As allegations of assault started flying at Leslie faster than he could say, “Now here’s one I did earlier,” his lovable TV persona crumbled. He was suspended by daytime talk show “This Morning,” then sacked, after pictures emerged of him taking cocaine and enjoying a leather-clad threesome with then girlfriend Abi Titmuss.
The threesome’s “guest star,” Jayson Blayde, told a Sunday newsaper that Leslie encouraged him to feel Titmuss’ breasts, saying, “Have a turn. After all, I paid for them.”
One out of the alleged 20 rape charges against Leslie went to court, but was dismissed by the judge after new evidence came to light.
The judge told Leslie that he left the court “completely innocent, and without a stain on [his] character.”

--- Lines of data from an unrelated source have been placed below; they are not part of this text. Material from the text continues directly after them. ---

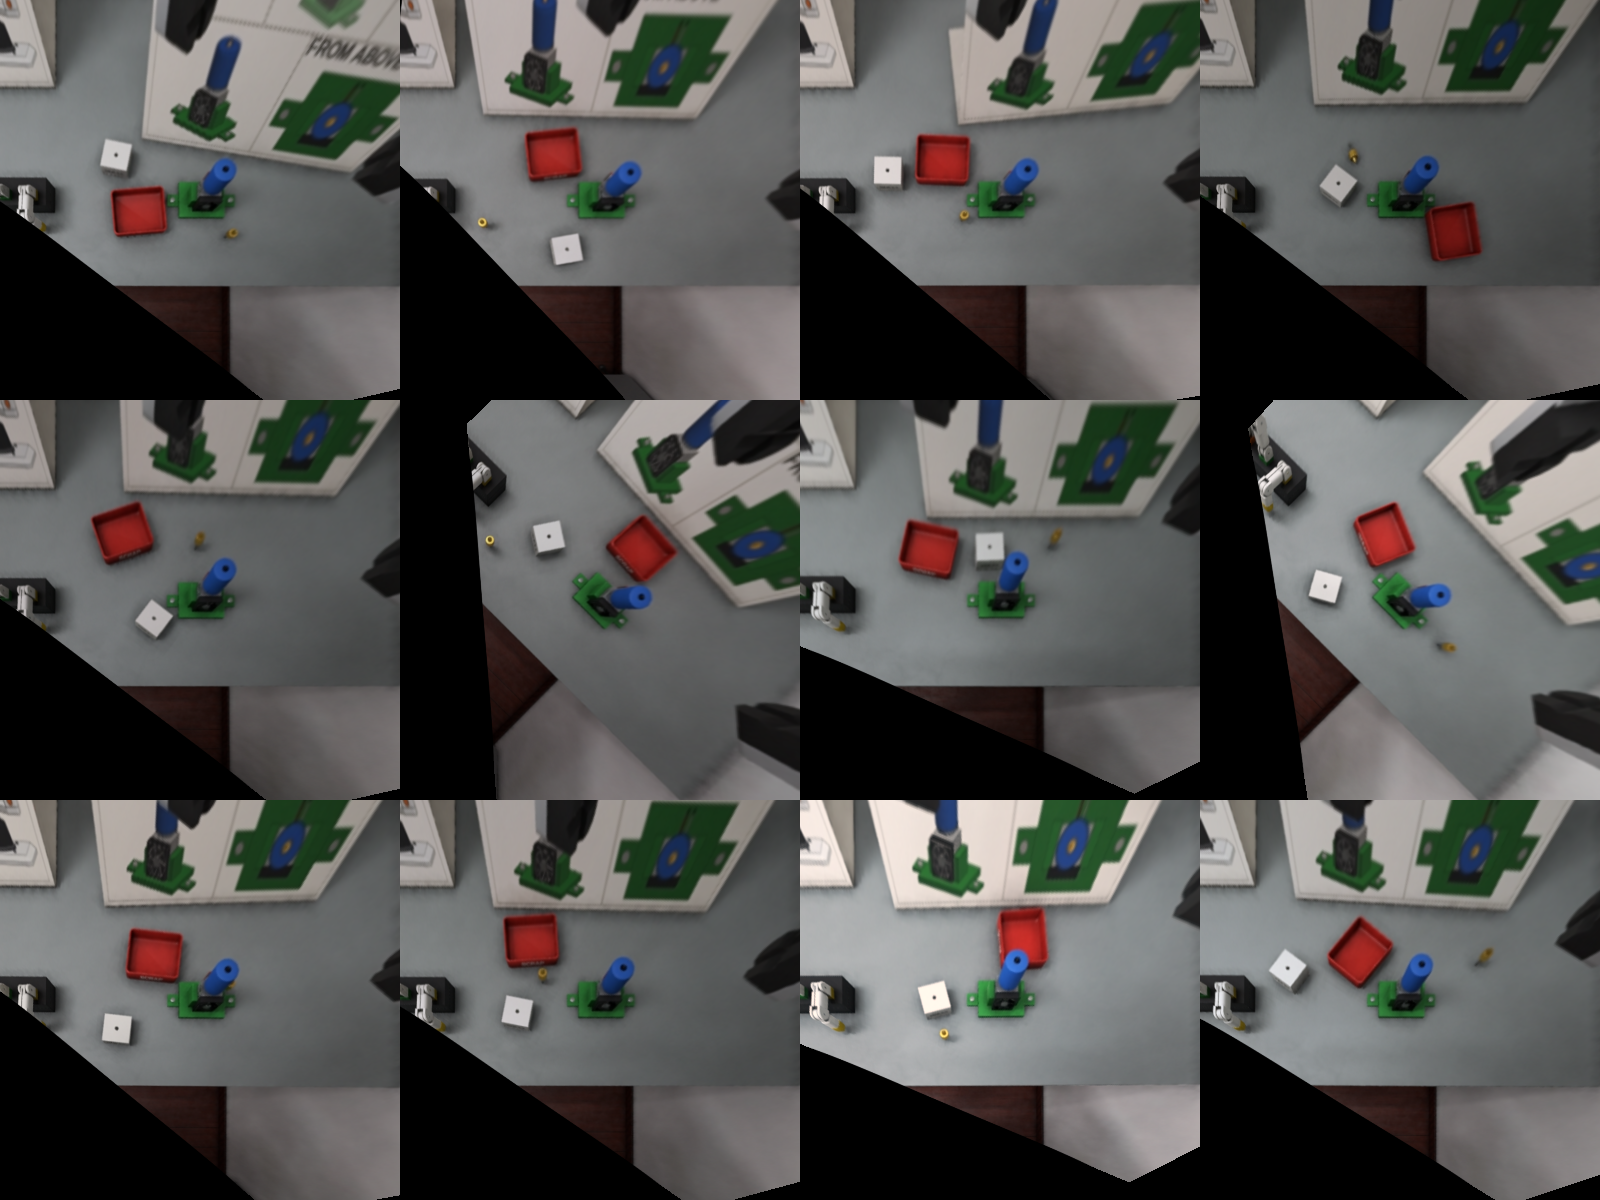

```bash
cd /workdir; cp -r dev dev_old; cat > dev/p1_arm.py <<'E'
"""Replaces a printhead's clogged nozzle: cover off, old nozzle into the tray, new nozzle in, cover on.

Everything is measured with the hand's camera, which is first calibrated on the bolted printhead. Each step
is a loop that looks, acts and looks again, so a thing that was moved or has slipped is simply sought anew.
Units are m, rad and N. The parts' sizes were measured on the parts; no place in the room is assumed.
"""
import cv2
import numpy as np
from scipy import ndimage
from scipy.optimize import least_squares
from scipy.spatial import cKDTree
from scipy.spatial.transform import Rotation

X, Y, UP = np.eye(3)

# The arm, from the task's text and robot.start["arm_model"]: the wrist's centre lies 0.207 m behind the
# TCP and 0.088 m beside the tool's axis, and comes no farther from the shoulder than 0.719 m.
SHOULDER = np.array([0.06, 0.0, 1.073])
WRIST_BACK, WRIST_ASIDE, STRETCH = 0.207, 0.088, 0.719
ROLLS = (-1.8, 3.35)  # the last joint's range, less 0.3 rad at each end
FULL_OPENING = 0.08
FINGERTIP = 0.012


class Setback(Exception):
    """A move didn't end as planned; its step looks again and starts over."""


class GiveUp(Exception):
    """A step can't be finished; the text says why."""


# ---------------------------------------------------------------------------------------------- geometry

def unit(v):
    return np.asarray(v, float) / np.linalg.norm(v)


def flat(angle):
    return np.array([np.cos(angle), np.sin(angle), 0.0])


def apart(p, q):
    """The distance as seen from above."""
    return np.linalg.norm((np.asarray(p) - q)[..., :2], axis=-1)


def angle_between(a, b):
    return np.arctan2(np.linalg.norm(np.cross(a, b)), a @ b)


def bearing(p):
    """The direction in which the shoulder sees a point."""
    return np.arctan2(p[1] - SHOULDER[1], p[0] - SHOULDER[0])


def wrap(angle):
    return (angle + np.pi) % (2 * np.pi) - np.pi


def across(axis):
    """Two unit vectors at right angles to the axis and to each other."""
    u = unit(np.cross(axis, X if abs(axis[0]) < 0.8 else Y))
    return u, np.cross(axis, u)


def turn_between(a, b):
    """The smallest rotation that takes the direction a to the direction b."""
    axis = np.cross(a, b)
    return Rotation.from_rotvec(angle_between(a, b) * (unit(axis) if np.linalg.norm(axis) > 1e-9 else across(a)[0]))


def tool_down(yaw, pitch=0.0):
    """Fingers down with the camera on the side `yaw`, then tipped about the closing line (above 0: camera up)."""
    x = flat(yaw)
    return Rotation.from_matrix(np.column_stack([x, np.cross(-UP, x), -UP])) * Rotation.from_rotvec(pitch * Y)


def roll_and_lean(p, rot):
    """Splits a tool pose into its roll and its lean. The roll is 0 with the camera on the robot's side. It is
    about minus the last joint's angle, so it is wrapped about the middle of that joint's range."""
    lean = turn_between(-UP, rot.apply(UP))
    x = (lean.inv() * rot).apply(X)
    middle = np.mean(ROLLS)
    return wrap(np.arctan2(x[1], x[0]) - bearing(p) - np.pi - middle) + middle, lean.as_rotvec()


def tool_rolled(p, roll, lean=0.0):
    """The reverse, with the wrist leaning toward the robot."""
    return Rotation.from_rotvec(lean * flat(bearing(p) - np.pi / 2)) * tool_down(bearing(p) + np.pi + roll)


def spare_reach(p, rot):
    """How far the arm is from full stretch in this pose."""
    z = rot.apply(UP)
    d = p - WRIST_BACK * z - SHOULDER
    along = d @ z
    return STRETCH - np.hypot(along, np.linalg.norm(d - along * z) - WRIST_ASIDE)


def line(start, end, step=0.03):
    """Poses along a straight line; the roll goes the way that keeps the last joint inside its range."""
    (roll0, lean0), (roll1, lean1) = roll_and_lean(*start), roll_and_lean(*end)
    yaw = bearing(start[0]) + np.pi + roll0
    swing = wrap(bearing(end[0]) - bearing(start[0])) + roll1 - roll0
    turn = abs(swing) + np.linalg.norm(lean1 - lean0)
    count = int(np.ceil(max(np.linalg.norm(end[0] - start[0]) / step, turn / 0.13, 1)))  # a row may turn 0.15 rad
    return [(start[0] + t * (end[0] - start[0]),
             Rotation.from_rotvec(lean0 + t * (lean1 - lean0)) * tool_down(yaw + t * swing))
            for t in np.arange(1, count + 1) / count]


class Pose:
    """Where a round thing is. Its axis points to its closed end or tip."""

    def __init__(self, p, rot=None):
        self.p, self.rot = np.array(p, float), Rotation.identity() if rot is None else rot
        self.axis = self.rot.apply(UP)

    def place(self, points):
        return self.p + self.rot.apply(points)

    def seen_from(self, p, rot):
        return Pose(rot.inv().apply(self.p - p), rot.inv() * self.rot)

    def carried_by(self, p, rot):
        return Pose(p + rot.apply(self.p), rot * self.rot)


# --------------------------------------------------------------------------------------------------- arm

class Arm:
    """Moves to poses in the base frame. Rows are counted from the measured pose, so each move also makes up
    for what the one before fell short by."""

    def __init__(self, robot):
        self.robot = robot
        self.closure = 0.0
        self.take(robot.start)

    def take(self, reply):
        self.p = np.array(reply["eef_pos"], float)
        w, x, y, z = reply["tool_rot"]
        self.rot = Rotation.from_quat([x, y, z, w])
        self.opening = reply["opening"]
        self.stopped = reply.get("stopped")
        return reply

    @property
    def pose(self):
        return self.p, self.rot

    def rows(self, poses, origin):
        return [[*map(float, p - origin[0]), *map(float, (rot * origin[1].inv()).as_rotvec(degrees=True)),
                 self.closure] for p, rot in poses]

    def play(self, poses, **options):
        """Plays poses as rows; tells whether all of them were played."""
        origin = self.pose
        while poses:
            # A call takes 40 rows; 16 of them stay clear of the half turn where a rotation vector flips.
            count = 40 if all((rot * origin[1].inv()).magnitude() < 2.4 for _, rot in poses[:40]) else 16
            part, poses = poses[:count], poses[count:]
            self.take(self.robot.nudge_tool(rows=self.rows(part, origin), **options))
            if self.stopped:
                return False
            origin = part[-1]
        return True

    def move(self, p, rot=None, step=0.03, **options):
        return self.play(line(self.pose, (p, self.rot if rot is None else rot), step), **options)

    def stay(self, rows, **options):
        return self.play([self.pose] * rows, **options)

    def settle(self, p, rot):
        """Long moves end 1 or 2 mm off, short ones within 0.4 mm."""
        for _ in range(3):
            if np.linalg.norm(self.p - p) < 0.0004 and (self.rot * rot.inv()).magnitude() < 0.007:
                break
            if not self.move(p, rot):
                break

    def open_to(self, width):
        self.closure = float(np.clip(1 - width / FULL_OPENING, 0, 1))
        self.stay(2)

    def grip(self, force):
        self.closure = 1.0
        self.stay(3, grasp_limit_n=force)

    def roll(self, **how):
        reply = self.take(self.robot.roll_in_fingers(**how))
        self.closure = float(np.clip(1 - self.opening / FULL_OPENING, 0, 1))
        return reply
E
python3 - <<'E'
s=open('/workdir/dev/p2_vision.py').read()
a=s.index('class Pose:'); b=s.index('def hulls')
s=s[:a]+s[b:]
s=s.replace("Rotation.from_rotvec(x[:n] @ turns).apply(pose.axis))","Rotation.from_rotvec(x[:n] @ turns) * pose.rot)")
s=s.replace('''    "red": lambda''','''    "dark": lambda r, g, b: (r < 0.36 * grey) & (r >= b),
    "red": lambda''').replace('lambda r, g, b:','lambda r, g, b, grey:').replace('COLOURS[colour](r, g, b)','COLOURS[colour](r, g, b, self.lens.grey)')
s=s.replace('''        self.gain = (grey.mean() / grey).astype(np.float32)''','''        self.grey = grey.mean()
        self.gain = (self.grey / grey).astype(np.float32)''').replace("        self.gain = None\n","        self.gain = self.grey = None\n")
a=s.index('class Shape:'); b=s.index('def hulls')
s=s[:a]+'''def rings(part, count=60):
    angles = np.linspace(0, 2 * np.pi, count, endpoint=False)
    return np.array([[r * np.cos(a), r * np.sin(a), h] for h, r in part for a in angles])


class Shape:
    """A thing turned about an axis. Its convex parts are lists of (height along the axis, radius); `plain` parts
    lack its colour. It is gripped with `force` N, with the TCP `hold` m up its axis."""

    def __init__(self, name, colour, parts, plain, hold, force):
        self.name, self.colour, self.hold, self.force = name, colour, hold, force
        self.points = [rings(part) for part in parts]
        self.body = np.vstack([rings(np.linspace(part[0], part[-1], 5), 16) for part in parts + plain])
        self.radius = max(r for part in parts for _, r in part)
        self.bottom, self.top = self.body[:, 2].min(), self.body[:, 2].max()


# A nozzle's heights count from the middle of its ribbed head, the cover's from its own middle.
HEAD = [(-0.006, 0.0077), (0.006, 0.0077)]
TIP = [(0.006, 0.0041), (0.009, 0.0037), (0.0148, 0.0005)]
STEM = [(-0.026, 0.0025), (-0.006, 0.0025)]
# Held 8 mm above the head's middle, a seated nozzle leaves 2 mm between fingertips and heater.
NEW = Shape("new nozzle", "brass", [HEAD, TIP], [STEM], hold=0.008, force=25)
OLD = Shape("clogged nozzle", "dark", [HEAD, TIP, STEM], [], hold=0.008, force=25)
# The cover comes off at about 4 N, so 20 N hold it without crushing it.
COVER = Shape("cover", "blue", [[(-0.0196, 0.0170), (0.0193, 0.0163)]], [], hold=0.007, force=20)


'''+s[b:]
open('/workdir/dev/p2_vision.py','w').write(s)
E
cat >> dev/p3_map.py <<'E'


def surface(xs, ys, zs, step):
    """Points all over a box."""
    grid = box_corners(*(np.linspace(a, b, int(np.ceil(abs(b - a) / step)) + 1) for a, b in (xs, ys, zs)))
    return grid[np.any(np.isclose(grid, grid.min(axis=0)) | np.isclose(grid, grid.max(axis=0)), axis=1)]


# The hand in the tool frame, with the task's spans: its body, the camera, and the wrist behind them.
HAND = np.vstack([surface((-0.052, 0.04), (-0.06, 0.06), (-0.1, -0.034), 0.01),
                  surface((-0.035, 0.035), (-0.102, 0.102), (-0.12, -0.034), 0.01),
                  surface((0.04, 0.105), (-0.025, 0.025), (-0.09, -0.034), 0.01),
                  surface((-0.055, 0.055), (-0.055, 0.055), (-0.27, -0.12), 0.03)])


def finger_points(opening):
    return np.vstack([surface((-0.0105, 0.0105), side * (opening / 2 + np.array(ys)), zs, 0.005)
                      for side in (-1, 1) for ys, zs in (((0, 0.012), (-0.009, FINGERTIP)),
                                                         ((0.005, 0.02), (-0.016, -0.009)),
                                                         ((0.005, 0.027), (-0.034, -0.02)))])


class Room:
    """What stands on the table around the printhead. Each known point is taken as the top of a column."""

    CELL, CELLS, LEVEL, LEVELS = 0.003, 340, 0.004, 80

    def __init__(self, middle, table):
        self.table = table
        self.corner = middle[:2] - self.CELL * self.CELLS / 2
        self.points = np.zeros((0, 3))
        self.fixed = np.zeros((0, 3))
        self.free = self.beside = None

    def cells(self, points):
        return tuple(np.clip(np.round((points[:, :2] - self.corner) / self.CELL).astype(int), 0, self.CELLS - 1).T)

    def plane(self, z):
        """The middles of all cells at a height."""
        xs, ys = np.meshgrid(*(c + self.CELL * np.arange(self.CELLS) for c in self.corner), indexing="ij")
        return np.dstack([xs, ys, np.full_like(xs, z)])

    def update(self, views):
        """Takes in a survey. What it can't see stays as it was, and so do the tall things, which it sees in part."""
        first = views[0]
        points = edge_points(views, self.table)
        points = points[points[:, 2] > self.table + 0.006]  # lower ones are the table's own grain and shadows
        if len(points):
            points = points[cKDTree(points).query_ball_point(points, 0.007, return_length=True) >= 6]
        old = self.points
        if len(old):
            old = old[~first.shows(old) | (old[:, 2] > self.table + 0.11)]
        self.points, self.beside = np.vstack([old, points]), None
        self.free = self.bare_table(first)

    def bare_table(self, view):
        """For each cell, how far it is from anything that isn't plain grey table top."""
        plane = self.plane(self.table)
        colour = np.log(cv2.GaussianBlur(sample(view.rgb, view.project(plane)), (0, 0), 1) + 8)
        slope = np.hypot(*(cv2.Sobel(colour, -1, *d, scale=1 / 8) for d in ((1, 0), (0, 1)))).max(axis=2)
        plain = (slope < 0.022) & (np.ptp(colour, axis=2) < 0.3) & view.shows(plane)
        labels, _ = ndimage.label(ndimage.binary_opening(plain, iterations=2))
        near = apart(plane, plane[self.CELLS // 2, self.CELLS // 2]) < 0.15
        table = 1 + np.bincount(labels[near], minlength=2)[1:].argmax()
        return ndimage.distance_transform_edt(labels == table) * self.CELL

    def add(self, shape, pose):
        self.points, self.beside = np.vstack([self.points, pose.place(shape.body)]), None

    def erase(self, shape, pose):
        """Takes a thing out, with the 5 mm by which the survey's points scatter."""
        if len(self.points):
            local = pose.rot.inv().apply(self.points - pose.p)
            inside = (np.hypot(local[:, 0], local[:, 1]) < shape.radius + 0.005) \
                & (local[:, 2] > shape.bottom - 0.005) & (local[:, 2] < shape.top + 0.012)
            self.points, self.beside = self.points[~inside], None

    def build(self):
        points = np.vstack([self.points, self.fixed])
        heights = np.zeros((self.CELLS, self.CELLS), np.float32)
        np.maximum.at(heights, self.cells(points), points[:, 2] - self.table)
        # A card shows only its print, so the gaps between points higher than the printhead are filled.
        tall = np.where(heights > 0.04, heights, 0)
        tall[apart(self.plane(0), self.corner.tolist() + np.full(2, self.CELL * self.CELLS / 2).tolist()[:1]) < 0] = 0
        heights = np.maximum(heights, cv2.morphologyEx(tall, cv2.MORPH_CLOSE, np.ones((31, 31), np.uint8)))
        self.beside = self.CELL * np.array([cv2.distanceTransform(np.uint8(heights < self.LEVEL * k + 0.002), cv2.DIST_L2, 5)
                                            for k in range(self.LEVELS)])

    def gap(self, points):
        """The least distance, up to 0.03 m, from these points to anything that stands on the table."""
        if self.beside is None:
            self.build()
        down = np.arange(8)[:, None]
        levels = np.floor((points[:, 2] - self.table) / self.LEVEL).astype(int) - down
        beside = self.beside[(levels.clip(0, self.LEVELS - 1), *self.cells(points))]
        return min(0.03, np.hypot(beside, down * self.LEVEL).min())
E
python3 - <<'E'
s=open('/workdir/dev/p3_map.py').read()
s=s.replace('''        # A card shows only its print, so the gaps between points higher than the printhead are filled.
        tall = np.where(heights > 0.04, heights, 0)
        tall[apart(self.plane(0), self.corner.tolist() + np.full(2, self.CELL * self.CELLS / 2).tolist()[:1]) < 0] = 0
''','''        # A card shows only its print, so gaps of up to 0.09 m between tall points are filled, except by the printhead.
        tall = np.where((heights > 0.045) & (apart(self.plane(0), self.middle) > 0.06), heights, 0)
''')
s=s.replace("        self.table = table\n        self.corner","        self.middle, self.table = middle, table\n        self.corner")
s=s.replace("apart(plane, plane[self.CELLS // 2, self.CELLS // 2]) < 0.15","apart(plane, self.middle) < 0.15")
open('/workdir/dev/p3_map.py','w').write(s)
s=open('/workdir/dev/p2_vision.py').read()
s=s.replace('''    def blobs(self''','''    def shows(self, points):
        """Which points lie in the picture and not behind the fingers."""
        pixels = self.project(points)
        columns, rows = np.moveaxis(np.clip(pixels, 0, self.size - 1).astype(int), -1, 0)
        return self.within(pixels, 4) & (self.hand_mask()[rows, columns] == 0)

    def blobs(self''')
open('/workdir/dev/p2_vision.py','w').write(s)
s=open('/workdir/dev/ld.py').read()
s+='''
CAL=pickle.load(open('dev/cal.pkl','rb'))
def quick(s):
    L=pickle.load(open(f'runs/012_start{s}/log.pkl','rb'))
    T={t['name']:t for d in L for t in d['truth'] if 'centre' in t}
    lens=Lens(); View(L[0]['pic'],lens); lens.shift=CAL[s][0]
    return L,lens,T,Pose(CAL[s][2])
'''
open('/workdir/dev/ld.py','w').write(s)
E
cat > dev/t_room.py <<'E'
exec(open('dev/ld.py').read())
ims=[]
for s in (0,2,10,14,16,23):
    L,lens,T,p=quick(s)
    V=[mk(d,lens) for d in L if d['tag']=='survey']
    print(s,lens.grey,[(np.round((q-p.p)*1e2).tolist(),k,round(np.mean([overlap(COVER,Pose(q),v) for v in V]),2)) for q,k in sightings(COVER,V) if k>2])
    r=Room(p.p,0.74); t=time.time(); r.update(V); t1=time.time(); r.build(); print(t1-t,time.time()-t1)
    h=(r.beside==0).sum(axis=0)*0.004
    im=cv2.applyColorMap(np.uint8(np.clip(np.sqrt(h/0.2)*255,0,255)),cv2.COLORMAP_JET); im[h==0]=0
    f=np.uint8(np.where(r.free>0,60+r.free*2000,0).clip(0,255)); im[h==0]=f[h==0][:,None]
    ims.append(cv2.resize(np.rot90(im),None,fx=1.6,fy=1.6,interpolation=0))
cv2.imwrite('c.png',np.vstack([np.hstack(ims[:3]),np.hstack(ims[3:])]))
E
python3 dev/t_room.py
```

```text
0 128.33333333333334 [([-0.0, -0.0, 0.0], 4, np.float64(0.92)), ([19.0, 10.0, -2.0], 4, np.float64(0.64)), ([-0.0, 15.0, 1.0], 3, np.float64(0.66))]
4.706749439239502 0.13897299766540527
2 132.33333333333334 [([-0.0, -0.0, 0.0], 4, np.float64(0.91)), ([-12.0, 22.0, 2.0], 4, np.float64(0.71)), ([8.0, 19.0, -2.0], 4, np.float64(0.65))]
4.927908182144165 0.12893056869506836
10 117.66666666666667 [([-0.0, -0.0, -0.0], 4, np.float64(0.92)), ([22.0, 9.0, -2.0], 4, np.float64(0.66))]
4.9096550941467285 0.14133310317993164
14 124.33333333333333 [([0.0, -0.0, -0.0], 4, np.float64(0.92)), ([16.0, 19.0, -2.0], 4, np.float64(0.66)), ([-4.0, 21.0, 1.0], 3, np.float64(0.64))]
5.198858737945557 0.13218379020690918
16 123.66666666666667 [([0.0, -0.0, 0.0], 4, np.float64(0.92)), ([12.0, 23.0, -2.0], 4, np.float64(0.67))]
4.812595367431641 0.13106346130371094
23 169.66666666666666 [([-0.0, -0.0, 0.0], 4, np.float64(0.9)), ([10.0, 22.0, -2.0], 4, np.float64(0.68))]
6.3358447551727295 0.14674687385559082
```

Except for the fact that his TV career was over and the general public thought of him as a nasty, misogynistic sex pervert. Not even Shout will get that out.
For the last five years, Leslie has been making a lucrative, if discreet, living for himself as a property developer in Scotland. He’s also said to have accumulated a personal fortune of £4 million, with which he enjoys his relatively quiet lifestyle.
However, as yet another rape allegation emerges, it probably won’t be long before we see him on Celebrity Love Island or Big Brother.
Is this, as John Leslie calls it, “the mother of all stitch ups”? Or is it just a cunning ploy to reinsert himself into the cultural zeitgeist? Only time will tell.